Linkage analysis and QTL mapping in plants

These courses cover the theory and practice of linkage analysis and QTL mapping in plants. The course is split into three sections:

  • Exploratory analysis and linkage analysis in crosses derived from homozygous parents e.g. DH, BC, F2
  • QTL mapping in crosses derived from homozygous parents
  • Extension of methods to linkage analysis and QTL mapping in full sib populations derived from heterozygous parents

The course assumes a knowledge of basic statistical concepts, such as simple probability and analysis of variance.

Participants are welcome to bring their own data, but should contact us to discuss file formats beforehand.

Getting started in Bacterial Phylogenomics

This one-day course introduces methods, software and practical skills for analysing about 30-50 loci from bacterial genomes. This constitutes a small-scale phylogenomics project and may be of interest to people not working with bacteria also. A number of housekeeping loci wil be selected for analysis to allow an estimate of the core phylogeny, and the other loci will come from the accessory genome. Project management will involve using TOPALi to hold individual alignments and Sequence Matrix to concatenate loci and reformat the multi-loci alignment for analysis in RAxML or IQ-TREE, and to produce gene-content matrices.
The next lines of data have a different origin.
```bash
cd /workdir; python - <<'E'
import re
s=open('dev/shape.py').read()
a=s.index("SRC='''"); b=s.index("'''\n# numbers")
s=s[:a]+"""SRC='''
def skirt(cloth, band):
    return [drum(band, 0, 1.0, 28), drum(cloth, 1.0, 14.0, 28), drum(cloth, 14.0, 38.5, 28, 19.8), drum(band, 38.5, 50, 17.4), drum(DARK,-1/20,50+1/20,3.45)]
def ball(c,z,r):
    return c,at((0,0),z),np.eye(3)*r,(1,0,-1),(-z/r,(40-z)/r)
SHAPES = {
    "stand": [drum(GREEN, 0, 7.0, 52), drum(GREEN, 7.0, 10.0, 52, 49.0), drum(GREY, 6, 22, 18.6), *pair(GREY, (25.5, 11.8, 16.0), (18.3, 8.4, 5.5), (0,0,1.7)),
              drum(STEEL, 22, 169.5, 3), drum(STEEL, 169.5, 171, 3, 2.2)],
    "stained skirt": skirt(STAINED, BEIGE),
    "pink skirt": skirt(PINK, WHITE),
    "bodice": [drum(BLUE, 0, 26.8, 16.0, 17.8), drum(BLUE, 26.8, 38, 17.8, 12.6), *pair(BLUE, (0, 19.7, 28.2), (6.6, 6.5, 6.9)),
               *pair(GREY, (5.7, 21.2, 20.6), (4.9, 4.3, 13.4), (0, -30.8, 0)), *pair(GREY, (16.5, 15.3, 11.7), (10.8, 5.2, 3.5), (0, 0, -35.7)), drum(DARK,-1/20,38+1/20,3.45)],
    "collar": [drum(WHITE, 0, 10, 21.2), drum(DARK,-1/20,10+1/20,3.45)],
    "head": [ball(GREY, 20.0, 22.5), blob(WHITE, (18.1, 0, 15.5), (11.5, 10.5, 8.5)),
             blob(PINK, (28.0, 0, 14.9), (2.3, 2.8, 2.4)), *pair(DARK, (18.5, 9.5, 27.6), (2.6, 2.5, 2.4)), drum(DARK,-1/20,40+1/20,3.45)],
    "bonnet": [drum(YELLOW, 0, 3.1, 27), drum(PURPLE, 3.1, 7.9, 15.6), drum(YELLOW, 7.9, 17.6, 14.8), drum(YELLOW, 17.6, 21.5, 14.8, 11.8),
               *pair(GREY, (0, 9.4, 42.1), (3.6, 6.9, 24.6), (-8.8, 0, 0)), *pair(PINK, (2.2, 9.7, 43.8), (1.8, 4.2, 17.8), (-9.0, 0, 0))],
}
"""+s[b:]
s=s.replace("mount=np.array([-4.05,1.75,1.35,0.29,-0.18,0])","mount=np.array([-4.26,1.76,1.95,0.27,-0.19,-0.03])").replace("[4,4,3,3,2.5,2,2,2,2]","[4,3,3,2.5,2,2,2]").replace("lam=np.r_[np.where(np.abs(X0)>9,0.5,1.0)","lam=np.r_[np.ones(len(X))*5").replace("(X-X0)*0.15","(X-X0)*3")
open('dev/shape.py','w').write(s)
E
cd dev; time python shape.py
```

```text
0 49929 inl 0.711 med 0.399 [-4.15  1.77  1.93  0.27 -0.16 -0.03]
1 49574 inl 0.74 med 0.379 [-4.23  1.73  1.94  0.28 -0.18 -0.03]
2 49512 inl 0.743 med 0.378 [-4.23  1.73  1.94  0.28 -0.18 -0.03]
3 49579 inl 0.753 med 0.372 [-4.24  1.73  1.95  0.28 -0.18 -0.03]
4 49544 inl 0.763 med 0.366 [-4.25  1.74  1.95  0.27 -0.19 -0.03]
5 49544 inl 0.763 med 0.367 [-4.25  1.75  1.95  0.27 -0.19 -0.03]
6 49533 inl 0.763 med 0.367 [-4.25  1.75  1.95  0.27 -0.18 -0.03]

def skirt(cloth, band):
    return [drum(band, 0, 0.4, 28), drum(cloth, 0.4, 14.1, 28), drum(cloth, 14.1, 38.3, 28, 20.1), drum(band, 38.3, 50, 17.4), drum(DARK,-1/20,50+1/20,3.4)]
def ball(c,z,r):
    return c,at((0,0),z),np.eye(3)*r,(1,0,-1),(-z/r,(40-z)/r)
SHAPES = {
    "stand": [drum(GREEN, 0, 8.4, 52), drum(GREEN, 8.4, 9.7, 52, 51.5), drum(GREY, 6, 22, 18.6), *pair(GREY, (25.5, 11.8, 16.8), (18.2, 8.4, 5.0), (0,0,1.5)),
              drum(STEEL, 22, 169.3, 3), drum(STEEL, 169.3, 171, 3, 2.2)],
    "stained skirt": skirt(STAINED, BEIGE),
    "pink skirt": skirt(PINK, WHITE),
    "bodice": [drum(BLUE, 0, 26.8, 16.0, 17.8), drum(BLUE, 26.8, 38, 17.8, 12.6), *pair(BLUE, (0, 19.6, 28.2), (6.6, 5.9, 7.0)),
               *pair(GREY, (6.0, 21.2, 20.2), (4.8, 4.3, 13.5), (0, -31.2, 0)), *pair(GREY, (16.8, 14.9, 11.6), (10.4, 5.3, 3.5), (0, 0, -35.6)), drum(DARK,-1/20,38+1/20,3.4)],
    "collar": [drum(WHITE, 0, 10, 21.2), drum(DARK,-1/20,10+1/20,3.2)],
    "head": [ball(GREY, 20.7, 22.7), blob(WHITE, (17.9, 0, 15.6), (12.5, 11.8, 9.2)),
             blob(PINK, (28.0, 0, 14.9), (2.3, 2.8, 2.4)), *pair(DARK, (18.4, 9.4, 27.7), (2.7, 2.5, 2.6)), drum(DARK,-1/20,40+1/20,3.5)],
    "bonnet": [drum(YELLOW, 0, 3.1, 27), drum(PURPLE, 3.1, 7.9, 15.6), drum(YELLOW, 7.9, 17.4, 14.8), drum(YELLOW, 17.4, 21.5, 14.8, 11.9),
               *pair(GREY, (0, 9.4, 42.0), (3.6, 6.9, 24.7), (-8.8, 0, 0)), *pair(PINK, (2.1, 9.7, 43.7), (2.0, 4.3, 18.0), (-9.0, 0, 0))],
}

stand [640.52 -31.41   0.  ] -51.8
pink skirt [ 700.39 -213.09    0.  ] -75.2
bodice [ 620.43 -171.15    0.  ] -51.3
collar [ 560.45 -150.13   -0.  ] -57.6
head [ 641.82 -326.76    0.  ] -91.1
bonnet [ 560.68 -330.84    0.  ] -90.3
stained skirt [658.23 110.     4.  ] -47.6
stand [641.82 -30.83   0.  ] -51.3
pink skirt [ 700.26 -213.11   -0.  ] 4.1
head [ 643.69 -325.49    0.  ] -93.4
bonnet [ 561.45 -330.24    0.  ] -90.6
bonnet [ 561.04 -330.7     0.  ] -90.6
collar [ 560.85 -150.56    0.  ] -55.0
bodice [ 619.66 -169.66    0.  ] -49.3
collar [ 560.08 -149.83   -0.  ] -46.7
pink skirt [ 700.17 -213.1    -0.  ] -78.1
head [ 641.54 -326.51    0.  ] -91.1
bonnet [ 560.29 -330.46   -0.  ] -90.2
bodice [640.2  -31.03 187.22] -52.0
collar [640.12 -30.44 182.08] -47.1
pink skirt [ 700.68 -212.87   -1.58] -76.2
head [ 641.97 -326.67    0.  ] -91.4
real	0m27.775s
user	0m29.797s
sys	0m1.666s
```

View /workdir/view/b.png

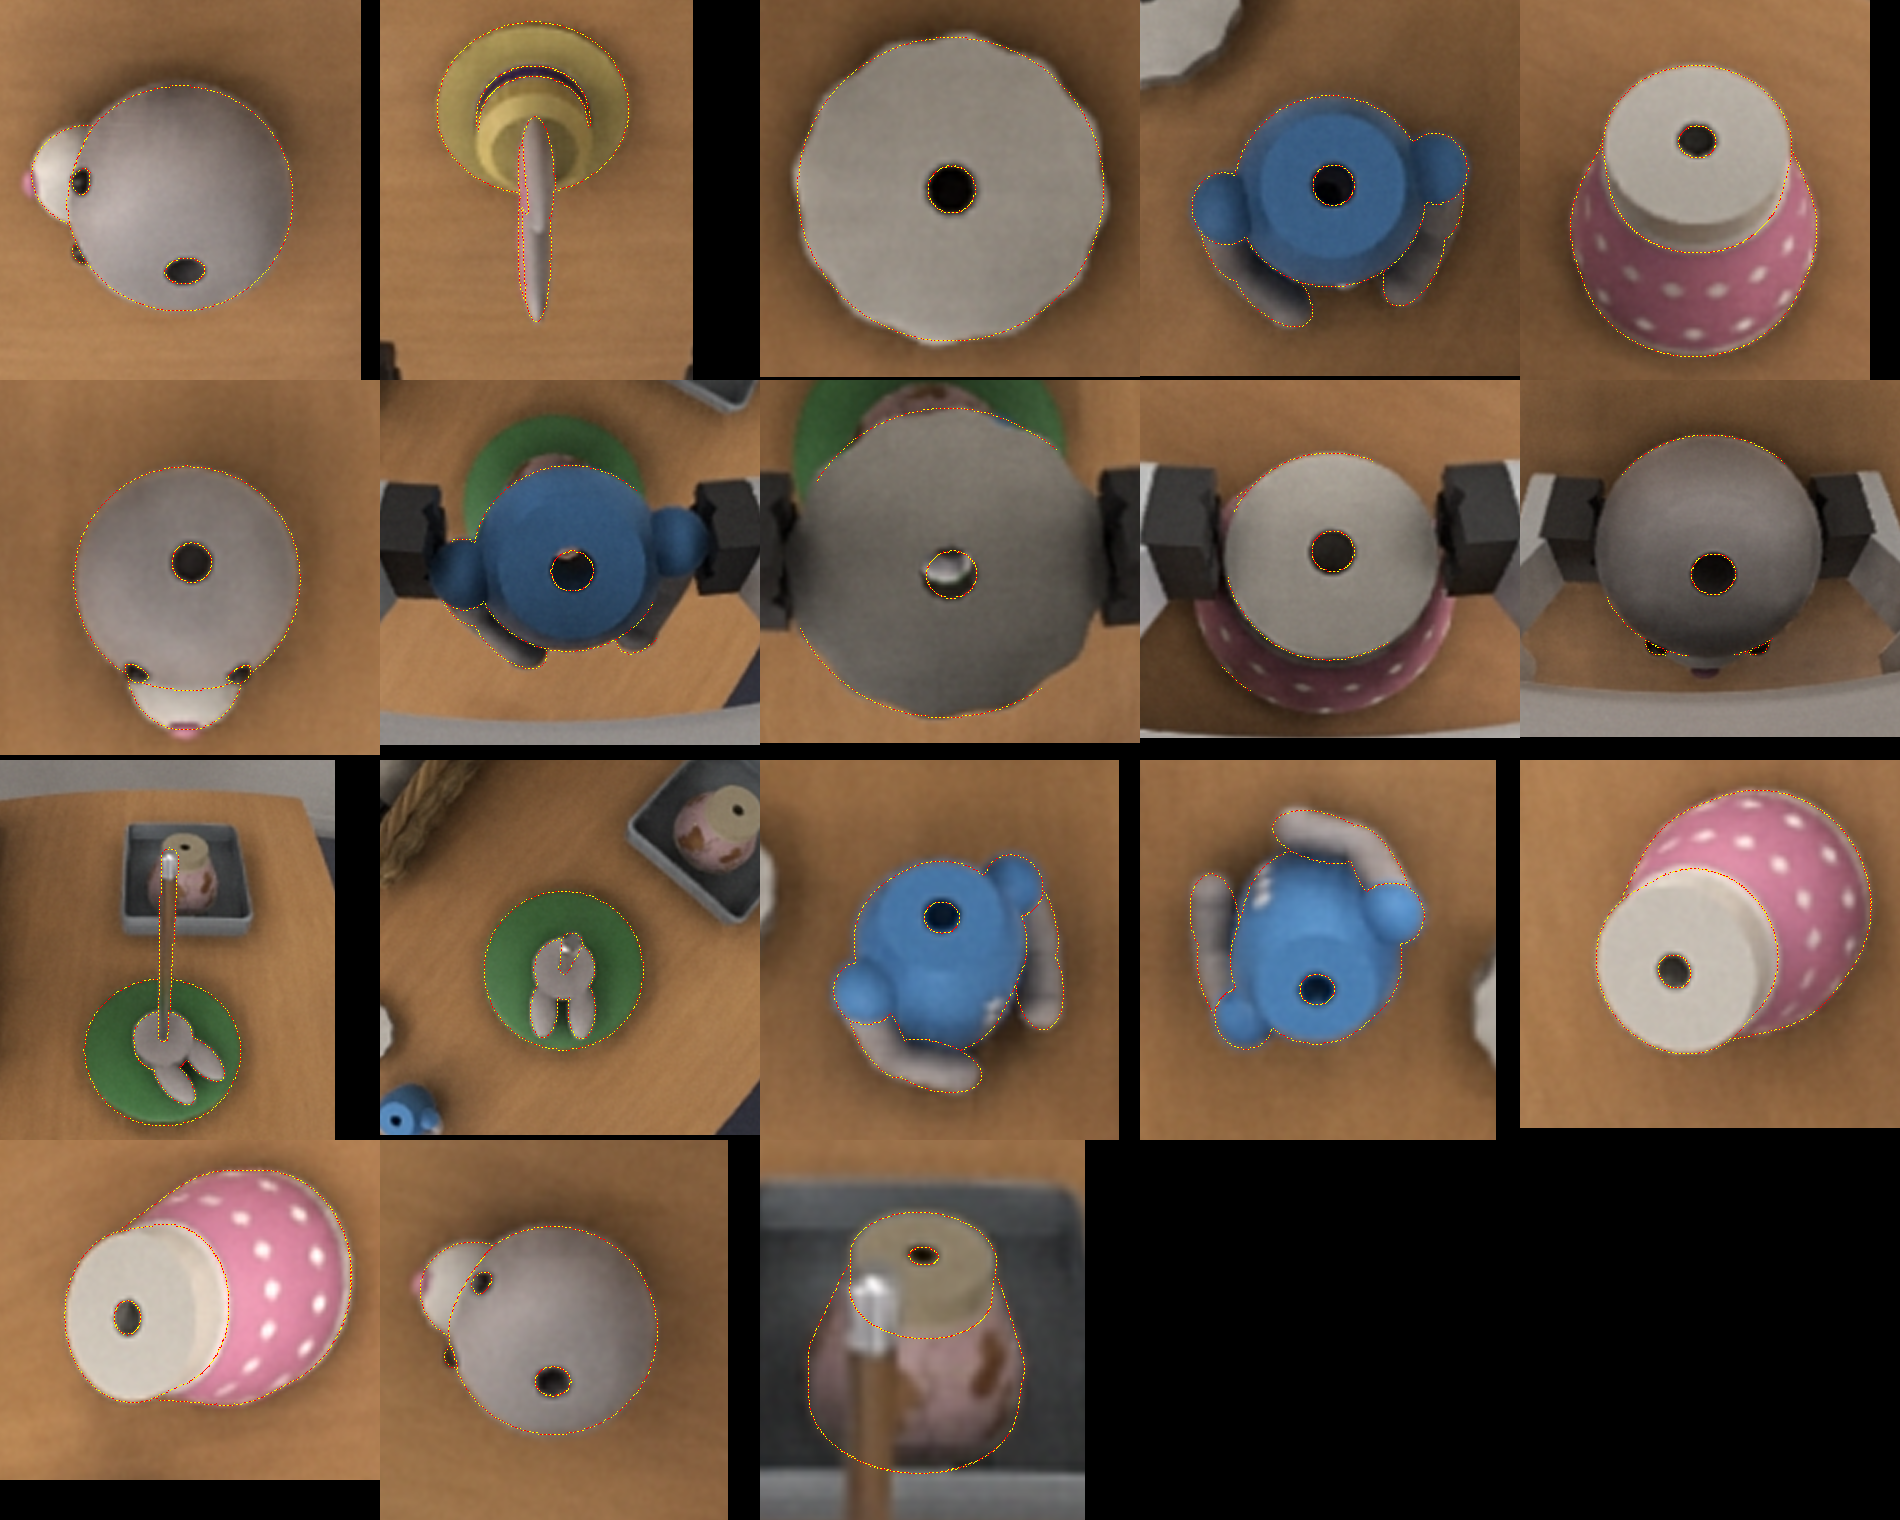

The DENDROSCOPE Tanglegram option will be used to visually compare each accessory locus to the core phylogeny and statistical tests of lack of congruence of trees will be carried out using IQ-TREE. Interpretation of results in terms of Horizontal Gene Tranfer and Gene loss/Gene gain will also be covered. The use of phylogenetic networks (SPLITSTREE) to visualize the variability on a set of phylogenetic trees estimated from several loci will also be included.

Statistical Design and Analysis of Microarray Experiments

In recent years microarray technology has made it possible to generate gene expression data for thousands of genes simultaeneously. Although this technology allows scientists to investigate many new and fascinating processes on the molecular level it also brings with it the problem how to analyse such masses of complex data. In this 2-day course we will cover some of the most important statistical tools to make sense of microarray data. We will also discuss statistical issues in the design of the experiment that facilitate a meaningful subsequent analysis. The course will deal with two-channel cDNA-Arrays as well as with oligonucleotide arrays (Affymetrix Chips) and additonal to the experimental design it will cover problems of normalisation, detecting differential genes and multivariate analysis (e.g. cluster analysis).